According to Rigney, one of the most common questions is whether the same sensor can be used for a tire pressure level that’s different from the original designation.
“Since a sensor simply reads and sends tire pressure data for on-board diagnostic processing, it usually can be used for another pressure designation,” he says. “So if a consumer changed a wheel package, the required tire pressure could increase from 30 to 40 psi, but the sensor will continue to accurately read the pressure.”
However, it’s important to understand that many sensors only read up to 55 psi, and adjustments must be made to establish an adjusted trigger point for the 25% pressure-drop warning.
Rigney said tire technicians have expressed frustration when servicing and relearning systems on Ford vehicles with banded sensors. “A banded sensor should be located 180 degrees opposite the valve stem,” he says, “but a banded sensor sometimes can walk or slip around the wheel if not properly tightened. If slippage occurs, a technician may have trouble locating the sensor from outside the wheel assembly and will need to move the registration tool around the tire until the sensor is located.”
He adds that the cradle designed to hold banded sensors makes it relatively easy to install them, but if the sensor is incorrectly positioned within it, the relearn process won’t work properly. In addition, a sensor can be damaged if forced into a cradle.
Another issue surfaces when tire technicians wish to avoid damage to a pressure sensor while taking a tire off its wheel. “Often, a sensor is merely pushed away inside the wheel with hopes that the tire changer doesn’t hit it,” says Rigney. “Dill markets a ‘three-way fishing’ tool that holds a sensor in place while removing the tire.”
Identifying the type of TPMS system can also be tricky. As more Ford models are being introduced with snap-in sensors, tire technicians are having difficulty recognizing the difference between new sensor valve stems and conventional TR-413 and TR-418 valve stems.
Rigney said it’s difficult to identify the subtle variations in valve stem design because they are similar in length, but the snap-in has a longer cap.

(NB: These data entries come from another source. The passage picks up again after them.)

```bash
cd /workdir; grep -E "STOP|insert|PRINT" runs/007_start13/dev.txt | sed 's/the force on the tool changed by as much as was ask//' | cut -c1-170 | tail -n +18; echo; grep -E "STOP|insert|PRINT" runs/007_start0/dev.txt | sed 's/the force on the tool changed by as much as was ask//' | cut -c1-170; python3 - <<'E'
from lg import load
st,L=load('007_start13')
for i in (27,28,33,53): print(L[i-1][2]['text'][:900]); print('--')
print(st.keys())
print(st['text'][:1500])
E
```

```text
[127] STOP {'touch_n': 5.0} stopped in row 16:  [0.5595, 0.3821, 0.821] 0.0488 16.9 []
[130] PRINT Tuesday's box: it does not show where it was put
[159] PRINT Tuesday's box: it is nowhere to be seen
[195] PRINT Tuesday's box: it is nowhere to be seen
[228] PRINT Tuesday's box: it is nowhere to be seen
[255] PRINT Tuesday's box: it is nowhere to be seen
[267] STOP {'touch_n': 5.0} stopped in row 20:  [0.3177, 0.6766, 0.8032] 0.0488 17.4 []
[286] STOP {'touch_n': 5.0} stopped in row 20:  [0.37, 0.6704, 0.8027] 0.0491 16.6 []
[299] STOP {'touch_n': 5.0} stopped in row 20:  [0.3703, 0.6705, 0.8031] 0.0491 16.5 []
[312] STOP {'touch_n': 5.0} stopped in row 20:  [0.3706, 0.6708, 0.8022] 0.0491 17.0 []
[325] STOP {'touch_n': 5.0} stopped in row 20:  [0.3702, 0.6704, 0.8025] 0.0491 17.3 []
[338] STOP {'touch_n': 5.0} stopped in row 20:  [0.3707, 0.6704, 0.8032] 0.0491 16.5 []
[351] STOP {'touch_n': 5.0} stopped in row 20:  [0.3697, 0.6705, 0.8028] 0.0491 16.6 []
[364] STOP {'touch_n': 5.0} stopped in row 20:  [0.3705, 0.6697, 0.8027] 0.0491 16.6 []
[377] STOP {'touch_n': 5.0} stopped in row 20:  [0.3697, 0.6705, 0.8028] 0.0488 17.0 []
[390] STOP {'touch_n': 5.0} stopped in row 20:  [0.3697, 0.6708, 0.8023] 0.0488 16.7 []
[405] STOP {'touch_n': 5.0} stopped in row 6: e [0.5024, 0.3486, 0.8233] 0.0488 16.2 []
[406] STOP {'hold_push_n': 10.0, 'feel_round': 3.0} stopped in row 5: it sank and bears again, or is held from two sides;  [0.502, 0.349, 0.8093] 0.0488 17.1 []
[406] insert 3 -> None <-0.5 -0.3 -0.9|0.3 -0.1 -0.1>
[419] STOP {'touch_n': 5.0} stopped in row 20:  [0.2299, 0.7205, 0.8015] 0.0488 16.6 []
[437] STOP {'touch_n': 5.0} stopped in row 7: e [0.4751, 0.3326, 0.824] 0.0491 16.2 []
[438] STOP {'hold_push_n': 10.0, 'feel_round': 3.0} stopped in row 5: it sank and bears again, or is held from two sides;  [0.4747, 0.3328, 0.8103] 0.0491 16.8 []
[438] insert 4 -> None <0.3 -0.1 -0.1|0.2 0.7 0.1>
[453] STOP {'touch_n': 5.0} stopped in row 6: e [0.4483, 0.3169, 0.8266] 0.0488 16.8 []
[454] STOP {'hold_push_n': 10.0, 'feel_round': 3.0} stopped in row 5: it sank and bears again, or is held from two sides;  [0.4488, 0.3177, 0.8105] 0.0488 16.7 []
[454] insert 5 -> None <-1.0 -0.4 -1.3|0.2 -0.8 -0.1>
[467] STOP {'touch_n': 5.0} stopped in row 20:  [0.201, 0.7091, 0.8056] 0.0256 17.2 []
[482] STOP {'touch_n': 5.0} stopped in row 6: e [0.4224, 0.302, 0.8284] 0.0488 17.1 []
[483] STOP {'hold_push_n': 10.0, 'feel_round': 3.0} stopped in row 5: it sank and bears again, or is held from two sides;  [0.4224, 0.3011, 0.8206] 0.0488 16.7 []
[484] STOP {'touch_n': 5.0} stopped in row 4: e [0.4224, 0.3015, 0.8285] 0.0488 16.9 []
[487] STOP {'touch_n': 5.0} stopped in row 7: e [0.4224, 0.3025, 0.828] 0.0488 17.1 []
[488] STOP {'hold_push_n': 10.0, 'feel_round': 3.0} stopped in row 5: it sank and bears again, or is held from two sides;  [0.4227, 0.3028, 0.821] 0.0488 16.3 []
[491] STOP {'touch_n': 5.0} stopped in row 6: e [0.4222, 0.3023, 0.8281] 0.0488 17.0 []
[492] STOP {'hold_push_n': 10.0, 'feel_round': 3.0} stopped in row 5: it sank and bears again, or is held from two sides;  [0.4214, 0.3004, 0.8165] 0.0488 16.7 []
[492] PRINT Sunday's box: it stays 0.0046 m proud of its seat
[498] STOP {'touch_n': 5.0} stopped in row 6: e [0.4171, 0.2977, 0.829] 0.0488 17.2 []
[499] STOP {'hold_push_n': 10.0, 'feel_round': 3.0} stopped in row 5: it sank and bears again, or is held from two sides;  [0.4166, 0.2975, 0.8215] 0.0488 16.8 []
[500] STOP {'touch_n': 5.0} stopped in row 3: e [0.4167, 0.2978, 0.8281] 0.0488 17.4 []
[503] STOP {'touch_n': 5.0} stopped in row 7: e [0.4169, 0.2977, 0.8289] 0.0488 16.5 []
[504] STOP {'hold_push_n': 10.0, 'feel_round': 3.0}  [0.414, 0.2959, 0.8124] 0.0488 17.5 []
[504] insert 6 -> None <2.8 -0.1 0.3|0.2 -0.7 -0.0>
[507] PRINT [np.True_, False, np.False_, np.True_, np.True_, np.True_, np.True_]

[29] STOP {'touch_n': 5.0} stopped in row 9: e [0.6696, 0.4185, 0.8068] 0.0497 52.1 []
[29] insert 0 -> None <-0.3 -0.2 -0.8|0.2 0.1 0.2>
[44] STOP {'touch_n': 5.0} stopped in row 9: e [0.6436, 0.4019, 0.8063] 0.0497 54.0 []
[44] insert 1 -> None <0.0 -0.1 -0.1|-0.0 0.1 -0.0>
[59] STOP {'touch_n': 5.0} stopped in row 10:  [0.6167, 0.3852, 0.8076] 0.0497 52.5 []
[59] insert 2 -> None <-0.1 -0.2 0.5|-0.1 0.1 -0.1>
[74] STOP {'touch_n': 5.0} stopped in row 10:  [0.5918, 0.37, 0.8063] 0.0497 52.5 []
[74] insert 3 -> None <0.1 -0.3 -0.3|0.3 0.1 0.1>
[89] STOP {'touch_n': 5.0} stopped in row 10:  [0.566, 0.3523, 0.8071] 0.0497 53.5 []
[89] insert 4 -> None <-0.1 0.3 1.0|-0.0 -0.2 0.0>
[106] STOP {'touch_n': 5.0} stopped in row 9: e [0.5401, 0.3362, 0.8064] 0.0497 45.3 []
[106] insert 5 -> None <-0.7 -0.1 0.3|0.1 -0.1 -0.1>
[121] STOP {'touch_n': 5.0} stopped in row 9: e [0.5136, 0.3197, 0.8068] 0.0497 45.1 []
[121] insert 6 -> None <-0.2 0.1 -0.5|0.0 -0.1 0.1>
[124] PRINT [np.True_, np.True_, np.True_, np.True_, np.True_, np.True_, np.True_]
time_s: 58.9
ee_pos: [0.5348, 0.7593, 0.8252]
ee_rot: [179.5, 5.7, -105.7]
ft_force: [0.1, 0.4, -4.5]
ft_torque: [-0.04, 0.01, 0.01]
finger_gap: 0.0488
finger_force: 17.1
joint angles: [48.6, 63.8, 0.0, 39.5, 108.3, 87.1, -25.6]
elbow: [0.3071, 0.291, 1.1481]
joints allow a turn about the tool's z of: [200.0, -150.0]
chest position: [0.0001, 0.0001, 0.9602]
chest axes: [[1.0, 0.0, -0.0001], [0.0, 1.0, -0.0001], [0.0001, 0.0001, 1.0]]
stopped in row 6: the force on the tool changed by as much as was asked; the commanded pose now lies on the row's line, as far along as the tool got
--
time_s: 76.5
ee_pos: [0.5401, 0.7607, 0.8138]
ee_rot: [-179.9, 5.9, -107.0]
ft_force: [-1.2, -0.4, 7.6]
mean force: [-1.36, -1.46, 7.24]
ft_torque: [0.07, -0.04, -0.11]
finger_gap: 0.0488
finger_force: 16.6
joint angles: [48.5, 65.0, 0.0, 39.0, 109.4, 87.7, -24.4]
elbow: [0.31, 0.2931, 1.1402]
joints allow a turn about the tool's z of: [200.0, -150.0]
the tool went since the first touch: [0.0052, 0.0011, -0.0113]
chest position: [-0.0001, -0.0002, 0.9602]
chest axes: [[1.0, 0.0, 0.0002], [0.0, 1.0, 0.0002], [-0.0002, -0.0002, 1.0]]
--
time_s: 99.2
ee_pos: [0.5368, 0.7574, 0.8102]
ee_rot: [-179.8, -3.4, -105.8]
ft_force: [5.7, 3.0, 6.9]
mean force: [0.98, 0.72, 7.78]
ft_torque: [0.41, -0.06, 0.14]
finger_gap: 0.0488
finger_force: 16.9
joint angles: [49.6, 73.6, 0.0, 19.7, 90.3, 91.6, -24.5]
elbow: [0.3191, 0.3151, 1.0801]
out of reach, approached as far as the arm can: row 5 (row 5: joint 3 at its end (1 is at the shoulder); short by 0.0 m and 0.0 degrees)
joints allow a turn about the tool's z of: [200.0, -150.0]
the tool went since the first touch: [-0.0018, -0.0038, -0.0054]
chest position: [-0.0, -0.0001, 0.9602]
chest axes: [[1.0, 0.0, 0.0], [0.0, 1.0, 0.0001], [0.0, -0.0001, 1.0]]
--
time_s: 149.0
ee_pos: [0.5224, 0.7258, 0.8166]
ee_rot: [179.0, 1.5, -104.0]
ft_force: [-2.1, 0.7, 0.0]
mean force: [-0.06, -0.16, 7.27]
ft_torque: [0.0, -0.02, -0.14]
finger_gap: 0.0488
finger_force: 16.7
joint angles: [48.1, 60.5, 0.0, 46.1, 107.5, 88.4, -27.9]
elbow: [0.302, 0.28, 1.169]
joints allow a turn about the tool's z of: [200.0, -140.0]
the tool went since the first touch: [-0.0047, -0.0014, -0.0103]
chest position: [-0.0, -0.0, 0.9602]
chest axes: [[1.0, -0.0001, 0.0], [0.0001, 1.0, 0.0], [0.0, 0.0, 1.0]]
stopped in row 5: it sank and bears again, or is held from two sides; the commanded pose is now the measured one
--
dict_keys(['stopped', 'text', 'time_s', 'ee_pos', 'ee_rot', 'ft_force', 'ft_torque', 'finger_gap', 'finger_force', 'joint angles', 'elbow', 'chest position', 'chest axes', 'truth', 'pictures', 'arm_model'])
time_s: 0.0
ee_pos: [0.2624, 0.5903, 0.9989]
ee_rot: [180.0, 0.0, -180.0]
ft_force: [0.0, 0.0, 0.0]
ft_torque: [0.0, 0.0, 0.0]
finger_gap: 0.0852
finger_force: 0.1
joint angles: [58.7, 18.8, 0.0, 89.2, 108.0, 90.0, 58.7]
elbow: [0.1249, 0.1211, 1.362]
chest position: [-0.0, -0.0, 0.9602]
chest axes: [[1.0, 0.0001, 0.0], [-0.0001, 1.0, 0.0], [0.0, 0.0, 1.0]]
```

To make it easier the next time around, he recommends installing a metal clamp-in valve when servicing the system. “Remove the snap-in and use the same screw and installation torque to install the clamp-in, which will alert the technician that a sensor is attached to the valve.”
Then there’s always the basic question: Why invest in any TPMS tools, since all cars will soon be designed for auto-learn and auto-relearn processes?
Rigney is always ready for this question. “Not many vehicles have the auto-relearn function today and there is no indication that all vehicles will be auto-relearn in the future,” he says. “Even if it were true – which it’s not – there are still 50 million vehicles with TPMS on the road today. Tire service operations need well-trained technicians with the proper scan tools and correct answers to service customers.”